Oath Keepers testimony from January 6 hearing revealed a dangerous twist

UPDATE (November 29, 2022, 5:30 pm ET): In a mixed verdict, a jury found Tuesday Oath Keepers founder Stewart Rhodes and Kelly Meggs, another member of the far-right organization, guilty of seditious conspiracy. in connection with riots at the United States Capitol. All five defendants were found guilty of other charges, including obstruction of an official proceeding.

Committee hearing on Tuesday, January 6 provided the most comprehensive road map to date of how domestic extremist groups, specifically the Oath Keepers, moved towards the US Capitol. Testimony and private messages published by the committee have supported the evidence presented during the ongoing prosecution of 32 Oath Keepers members and affiliates of his role in the insurrection. Taken together, a picture has emerged detailing how an anti-government organization originally formed to oppose a supposedly tyrannical federal government found itself poised to fight on behalf of a tyrannical US president.

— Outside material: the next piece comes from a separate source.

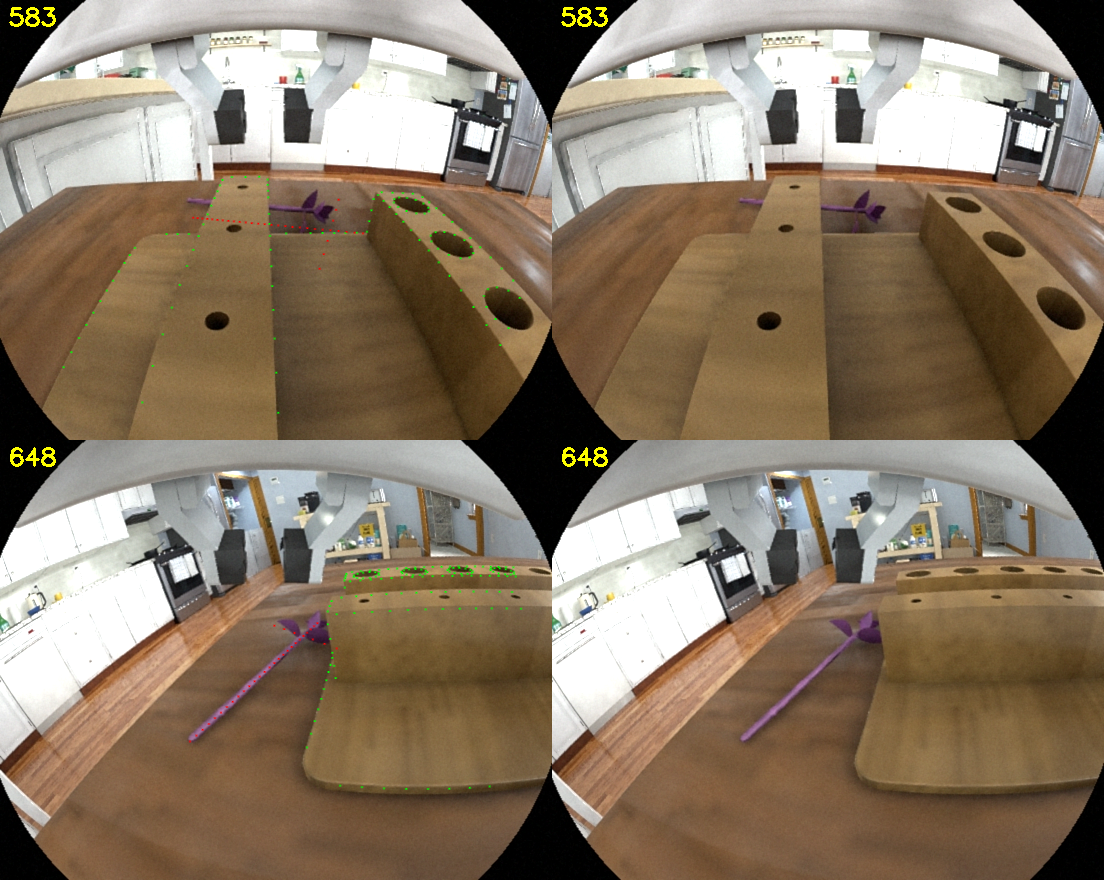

Understanding this evolution is crucial to understanding the motivations of founder Stewart Rhodes and his organization.

Understanding this evolution is crucial to understanding the motivations of founder Stewart Rhodes and his organization. In the years since the founding of the Oath Keepers in 2009 and on January 6, 2021, Rhodes recognized the strategic advantage of embracing a wide range of right-wing conspiracies targeting perceived enemies and external groups. This worldview then leaked through the grassroots. In his testimony Tuesday, former Oath Keepers spokesman Jason Van Tatenhove described the group as a “dangerous militia, fueled by the ego and drive of Stewart Rhodes,” who saw himself as a “paramilitary leader.” .

This description is consistent by Tasha Adams, Rhodes’ estranged wife, who described to me in a series of direct messages the changes he’s noticed over time within Oath Keepers and Rhodes himself. Adams says the group evolved from one that clearly “harnessed the energy and politics of the Ron Paul movement that was so popular during 2008-2009” to focus more on “the politics of the much more right-wing Tea Party movement.” Later, during the events of the 2014 Bundy Ranch showdownAdams says he witnessed “the organization becoming more militant in rhetoric and actions.” By the 2016 election, Adams notes, “Stewart had completely transformed himself and his organization into a Republican militia group, one that had less to do with Rhodes’ anti-government ideology and more to do with gaining popularity” within the ecosystem. from right.

Indeed, throughout 2020 and culminating in his alleged role in the 2021 insurrection, Rhodes and the Oath Keepers increasingly assumed an openly hostile stance toward the political status quo in the United States, clinging to the “Stop the Steal” conspiracy in particular.

The January 6 committee presentation also highlighted Rhodes’ remarks at the Jericho March in Washington, DC on December 12, 2020. In DC, Oath Keepers provided security for VIPs and Rhodes delivered a speech to the crowd. calling trump invoke the Insurrection Act to stay in power. Rhodes threatened that if Trump did not invoke the act, the Oath Keepers would be forced into a “much more desperate action.” [and] much bloodier war to secure that result.”

Rhodes’ public comments mirrored his private exhortations when the plans for January 6 crystallized.

Rhodes’ public comments mirrored his private exhortations as plans for January 6. crystallized in the aftermath December 19, Trump’s ‘Be There. It will be wild! Cheep. At the time, Rhodes was tying the fate of his organization to an illegitimate and authoritarian takeover that he fervently hoped would give his group the fame and legitimacy he had long sought.

The Oath Keepers certainly accomplished the former, but the latter is a different story. Amy Cooter, military expert offers a valuable metaphor to understand the modern militia movement, describing it as “multiple trees on the same small plot of land…separate entities, but their roots grow in the same soil.” As such, regardless of what the future holds for the Oath Keepers as an organization, the mobilizing concepts that brought this violent militia to the Capitol continue to inspire a multitude of actors today, whether they belong to formal organizations or not.

And the danger posed by the right’s singular obsession with the “Stop the Steal” conspiracy did not end with the prosecution of the Oath Keepers, and it did not end with the events of January 6. Rhodes’ willingness to respond to the authoritarian call to arms in the hope of being used as modern “brownshirts” It further demonstrates what both Jason Van Tatenhove and Tasha Adams have claimed: that Rhodes was driven not simply by his anti-government convictions, but by a lust for power. Individually, both motivations have proven dangerous, but combined they are even worse.